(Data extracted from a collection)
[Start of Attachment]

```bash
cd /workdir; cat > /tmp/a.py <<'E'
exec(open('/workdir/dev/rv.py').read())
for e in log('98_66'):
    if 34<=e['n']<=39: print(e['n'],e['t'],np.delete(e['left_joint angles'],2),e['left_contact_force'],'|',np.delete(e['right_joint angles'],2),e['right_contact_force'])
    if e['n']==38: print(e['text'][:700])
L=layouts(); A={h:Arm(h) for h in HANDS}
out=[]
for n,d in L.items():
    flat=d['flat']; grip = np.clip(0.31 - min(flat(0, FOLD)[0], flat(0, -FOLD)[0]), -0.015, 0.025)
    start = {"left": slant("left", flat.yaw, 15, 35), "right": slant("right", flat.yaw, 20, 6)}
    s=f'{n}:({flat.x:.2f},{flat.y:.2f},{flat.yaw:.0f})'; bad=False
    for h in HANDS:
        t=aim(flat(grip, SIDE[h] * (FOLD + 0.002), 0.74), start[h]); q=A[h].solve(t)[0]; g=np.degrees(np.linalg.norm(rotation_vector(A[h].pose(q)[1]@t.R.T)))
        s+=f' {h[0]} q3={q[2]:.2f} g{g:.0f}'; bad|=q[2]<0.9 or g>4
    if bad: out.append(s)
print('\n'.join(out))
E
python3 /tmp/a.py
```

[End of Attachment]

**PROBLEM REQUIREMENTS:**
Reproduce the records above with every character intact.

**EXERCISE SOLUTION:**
```bash
cd /workdir; cat > /tmp/a.py <<'E'
exec(open('/workdir/dev/rv.py').read())
for e in log('98_66'):
    if 34<=e['n']<=39: print(e['n'],e['t'],np.delete(e['left_joint angles'],2),e['left_contact_force'],'|',np.delete(e['right_joint angles'],2),e['right_contact_force'])
    if e['n']==38: print(e['text'][:700])
L=layouts(); A={h:Arm(h) for h in HANDS}
out=[]
for n,d in L.items():
    flat=d['flat']; grip = np.clip(0.31 - min(flat(0, FOLD)[0], flat(0, -FOLD)[0]), -0.015, 0.025)
    start = {"left": slant("left", flat.yaw, 15, 35), "right": slant("right", flat.yaw, 20, 6)}
    s=f'{n}:({flat.x:.2f},{flat.y:.2f},{flat.yaw:.0f})'; bad=False
    for h in HANDS:
        t=aim(flat(grip, SIDE[h] * (FOLD + 0.002), 0.74), start[h]); q=A[h].solve(t)[0]; g=np.degrees(np.linalg.norm(rotation_vector(A[h].pose(q)[1]@t.R.T)))
        s+=f' {h[0]} q3={q[2]:.2f} g{g:.0f}'; bad|=q[2]<0.9 or g>4
    if bad: out.append(s)
print('\n'.join(out))
E
python3 /tmp/a.py
```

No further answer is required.